Quantifying Worker Reliability for Crowdsensing Applications: Robust Feedback Rating and Convergence

Worker reliability estimation is fundamental for crowdsensing applications. This paper studies a robust feedback rating approach to estimate worker reliability. In this approach, the requester provides a feedback rating to reflect the quality of the sensor data submitted by each worker. The aggregation of each worker's historical feedback ratings serves as a reliability estimate. The challenges are: (1) Feedback ratings are subjected to noise or bias; (2) Workers cognitive bias in task selection leads to higher sensor data quality variations. We develop a mathematical model to quantify the degree of rating bias and degree of cognitive bias. We also derive sufficient conditions, under which the aggregate rating is asymptotically accurate in estimating worker reliability, via stochastic approximation techniques. These conditions identify a class of asymptotically accurate rating aggregation rules for crowdsensing applications.
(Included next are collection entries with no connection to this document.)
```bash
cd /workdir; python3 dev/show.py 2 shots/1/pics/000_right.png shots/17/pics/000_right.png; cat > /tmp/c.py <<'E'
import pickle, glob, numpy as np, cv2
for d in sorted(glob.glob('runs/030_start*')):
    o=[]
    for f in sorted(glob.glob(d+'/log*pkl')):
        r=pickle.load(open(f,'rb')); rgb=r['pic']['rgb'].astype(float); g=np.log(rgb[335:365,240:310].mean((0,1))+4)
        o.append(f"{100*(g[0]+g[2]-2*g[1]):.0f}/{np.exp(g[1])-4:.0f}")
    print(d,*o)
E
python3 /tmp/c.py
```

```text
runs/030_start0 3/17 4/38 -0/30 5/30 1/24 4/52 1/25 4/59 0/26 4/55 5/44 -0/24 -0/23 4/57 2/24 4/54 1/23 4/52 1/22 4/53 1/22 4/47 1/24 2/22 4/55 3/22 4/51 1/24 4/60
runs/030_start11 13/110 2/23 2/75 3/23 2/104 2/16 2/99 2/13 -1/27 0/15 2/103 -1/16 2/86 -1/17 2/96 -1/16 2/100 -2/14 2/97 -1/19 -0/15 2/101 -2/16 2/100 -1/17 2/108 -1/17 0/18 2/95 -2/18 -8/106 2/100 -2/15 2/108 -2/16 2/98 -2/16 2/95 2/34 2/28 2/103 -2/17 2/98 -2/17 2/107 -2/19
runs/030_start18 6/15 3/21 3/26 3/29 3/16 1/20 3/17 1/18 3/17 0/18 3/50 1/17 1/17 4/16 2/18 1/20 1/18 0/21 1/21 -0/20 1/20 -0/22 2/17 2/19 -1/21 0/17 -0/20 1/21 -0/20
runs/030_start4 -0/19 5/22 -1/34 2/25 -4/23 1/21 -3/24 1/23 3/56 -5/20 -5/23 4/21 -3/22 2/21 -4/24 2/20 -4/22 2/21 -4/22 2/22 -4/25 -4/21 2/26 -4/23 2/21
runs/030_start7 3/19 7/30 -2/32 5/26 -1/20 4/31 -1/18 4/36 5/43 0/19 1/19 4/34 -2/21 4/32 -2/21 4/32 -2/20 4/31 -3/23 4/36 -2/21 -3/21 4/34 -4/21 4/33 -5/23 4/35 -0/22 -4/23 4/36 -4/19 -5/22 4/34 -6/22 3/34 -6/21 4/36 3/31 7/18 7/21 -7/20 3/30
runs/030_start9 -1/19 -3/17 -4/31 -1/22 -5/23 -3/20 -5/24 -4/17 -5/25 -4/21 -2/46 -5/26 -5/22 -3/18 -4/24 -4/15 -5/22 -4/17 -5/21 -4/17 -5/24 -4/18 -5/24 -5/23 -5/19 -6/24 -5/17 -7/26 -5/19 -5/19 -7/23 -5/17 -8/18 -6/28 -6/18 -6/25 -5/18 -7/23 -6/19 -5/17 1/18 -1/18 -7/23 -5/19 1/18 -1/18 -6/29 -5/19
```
We further derive the minimum number of ratings needed to guarantee a given reliability estimation accuracy, via martingale theory. Via extensive experiments: (1) We reveal fundamental understandings on how various factor such as rating bias influence the minimum number of ratings needed to achieve certain accuracy; (2) Our feedback rating approach improves air quality index estimation accuracy by as high as 50% over the URP algorithm.